Shocks vs. Long Standing Pressures: How to Manage Supply Chain Challenges

Aug 12, 2022

Shocks vs. Long Standing Pressures: How to Manage Supply Chain Challenges

Time to Read: 3-5 minutes

Let’s talk supply chain…

E-commerce supply chains have faced over two years of extraordinary pressures and setbacks. The unprecedented COVID-19 pandemic, factory shutdowns, ports being overwhelmed, massive demand shifts, the Evergreen shipping boat fiasco, the list continues. Social media is awash with memes about the stress of working in the e-commerce supply chain, and it doesn’t look like relief is anywhere in sight; 2022 has brought the world, even more, shocks with extraordinary energy market changes and the largest ground war in Europe since World War II. Not to mention the rise of inflation, the continuation of the pandemic, and the lingering hangover it’s caused by two years of e-commerce supply chain disruptions.

So what do all of these scenarios have in common? They are difficult to predict and thus difficult to plan for.

But they’re not all created equal – some are shocks, and some are progressions of long-standing pressures. For example, few saw COVID coming (a shock), while most supply chain professionals have worried about supply chain e-commerce challenges and managed fuel and energy price impacts throughout their careers (long-standing pressures).

Shocks mean something big and fundamental has changed from one day to the next: Factory shutdowns in China in 2020, Evergreen blocking the Suez Canal, near stoppage at the port of LA. For these large events, there is simply no substitute for carrying more in-market inventory to give yourself more time to adapt to changes.

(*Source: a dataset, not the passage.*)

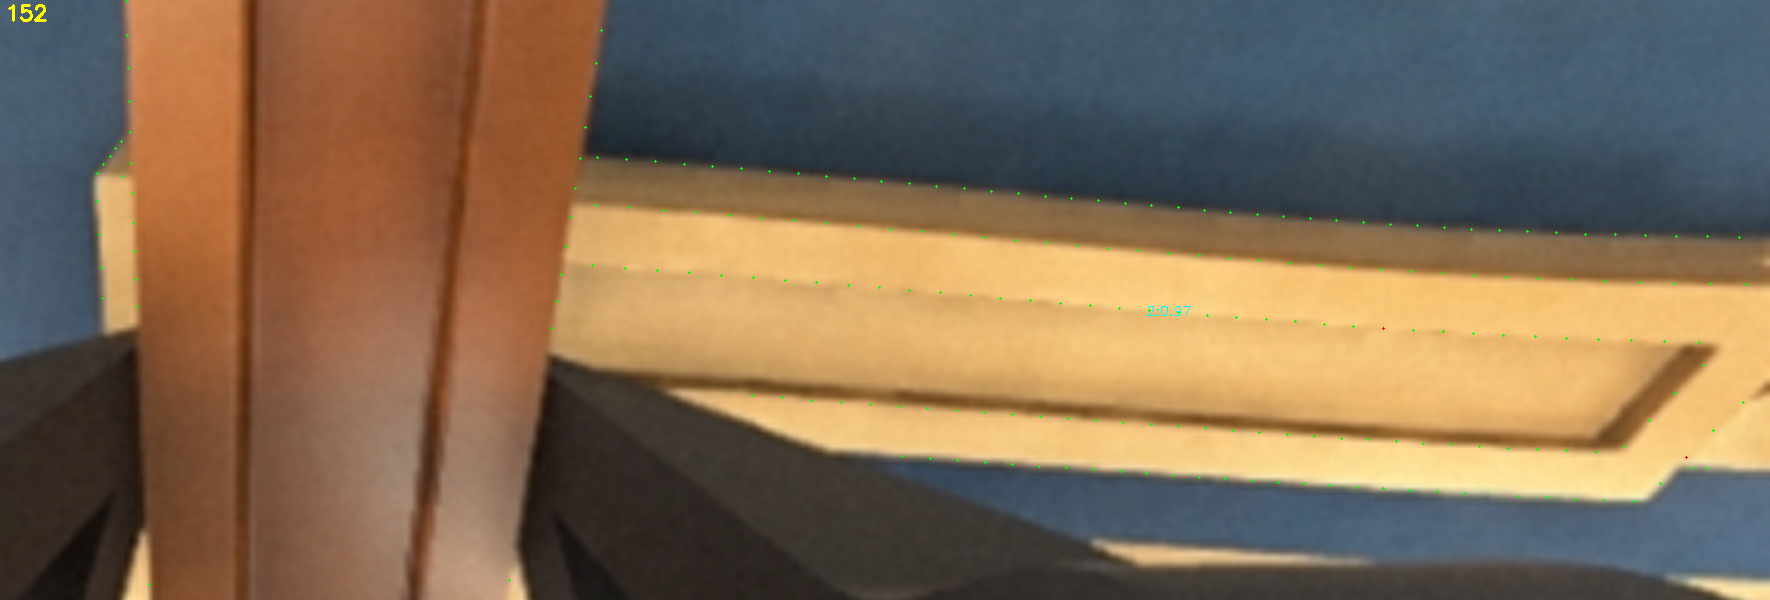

In other words, this is the opposite of the conventional e-commerce supply chain wisdom of the last few decades: don’t do lean and don’t pursue “just in time”. This approach is directly accepting the certainty of more cost now – carrying costs, excess and obsolete inventory risk, etc. – with the belief that it will avoid “bigger” costs later when the unexpected happens. How much “extra” inventory you need is a math and statistics question. In that way, this strategy can be understood as a form of insurance that takes capital away from other things – new product development (NPD), market growth, etc. Sometimes, this is the best call. The “next best thing” is a short e-commerce supply chain – local production, air freight, etc. Unfortunately, all of these come at a cost, and for some markets and some products, they just don’t work.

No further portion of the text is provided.